Messaggio da camillobenso »

LA SICUREZZA FERMA AL MURO DI BERLINO
Il grande caos e l’Onu assente
di Franco Venturini


Il tempo dell’orrore non ci ha raggiunti all’improvviso. I tagliagole dell’Isis che oggi massacrano le minoranze religiose in Iraq si esercitano da più di tre anni nella confinante Siria, dove combattono contemporaneamente contro l’esercito di Assad e contro una resistenza islamica meno assetata di stragi. Duecentomila morti, sei milioni di profughi: questo è il biglietto da visita (provvisorio) della guerra civile in Siria.

E noi, l’Occidente civile e potente, cosa abbiamo fatto per mettere fine allo scempio? Con tempi e modalità diversi, perché non ricordare che oggi si uccide anche in Libia, anche nel Sahel, anche in Somalia, anche in Afghanistan, anche nell’Africa centrale, anche a Gaza e in Israele, anche in Ucraina, mentre si teme il peggio nel Mar cinese meridionale?
Ora Barack Obama estenderà forse i suoi bombardamenti al territorio siriano. Per indebolire l’Isis, per colpirlo meglio in Iraq, per difendere certo le minoranze ma anche per tutelare i lucrosi accordi petroliferi conclusi con i curdi. E per evitare lo spauracchio peggiore, il rischio di una caduta di Bagdad che domani potrebbe costringerlo a ben altri interventi. Obama per tre anni non si è mosso (armi chimiche a parte, e fu Putin a farci miglior figura).

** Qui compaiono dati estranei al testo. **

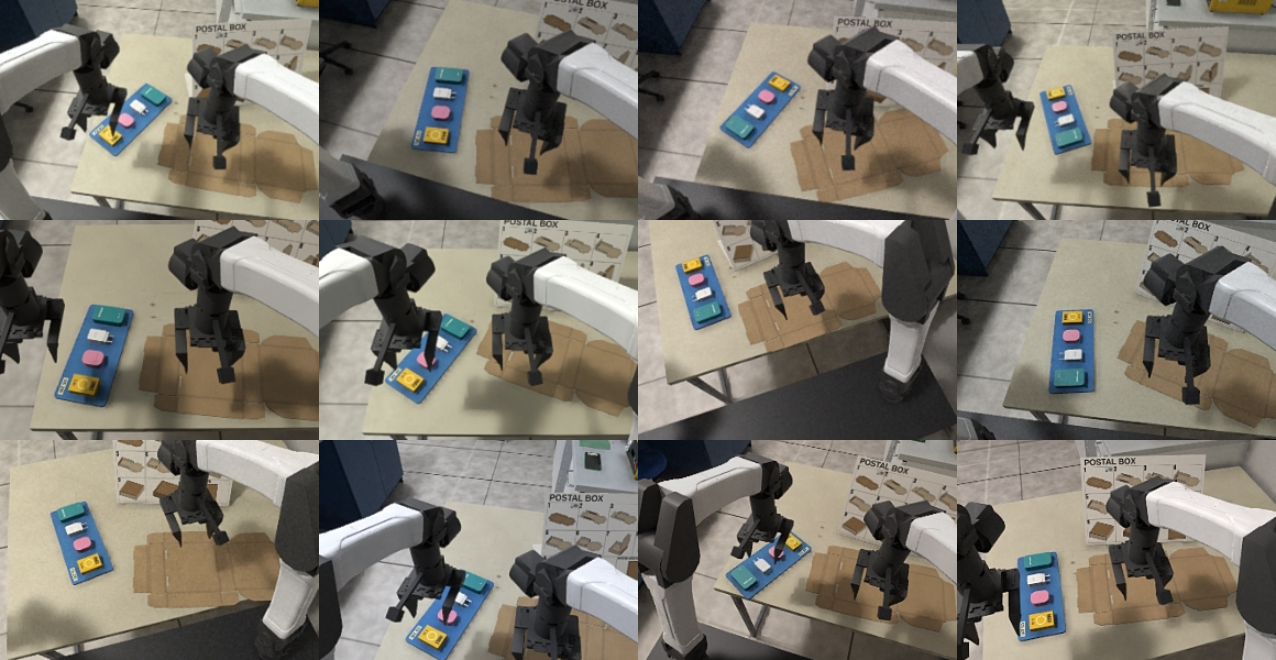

Adesso esita, e proietta una confusione peraltro comprensibile: pur di colpire l’Isis, gli Usa possono schierarsi oggettivamente con Assad? E che dire all’opinione pubblica, che da un lato lo critica perché è debole ma dall’altro non vuole più soldati americani impegnati all’estero?
In democrazia non è possibile ignorare l’opinione pubblica. Bisogna semmai guidarla, quando si ha il peso necessario per farlo. Ed è un segno dei tempi che questo peso a sostegno del messaggio giusto lo abbia mostrato sin qui, in ben altra sfera, soltanto papa Francesco.

Prima con una sintesi di assoluta esattezza: «siamo alla terza guerra mondiale spezzettata». Così è, dal momento che non esiste più un ordine globale, che il sangue scorre all’interno di cornici regionali, che le componenti religiose, etniche e tribali si confondono con interessi geostrategici soprattutto energetici, che l’Occidente è un concetto in oggettivo ripiegamento (persino la Nato spera nell’Ucraina per tornare alle origini e così sopravvivere all’Afghanistan).
Ma del messaggio di papa Francesco una parte sembra essere andata perduta. Lui, capo della Chiesa, non può invocare in proprio bombardamenti o guerra. Sia l’Onu a stabilire il modo per fermare l’aggressore, ha detto. Ancora parole cruciali, per chi vuole capirle.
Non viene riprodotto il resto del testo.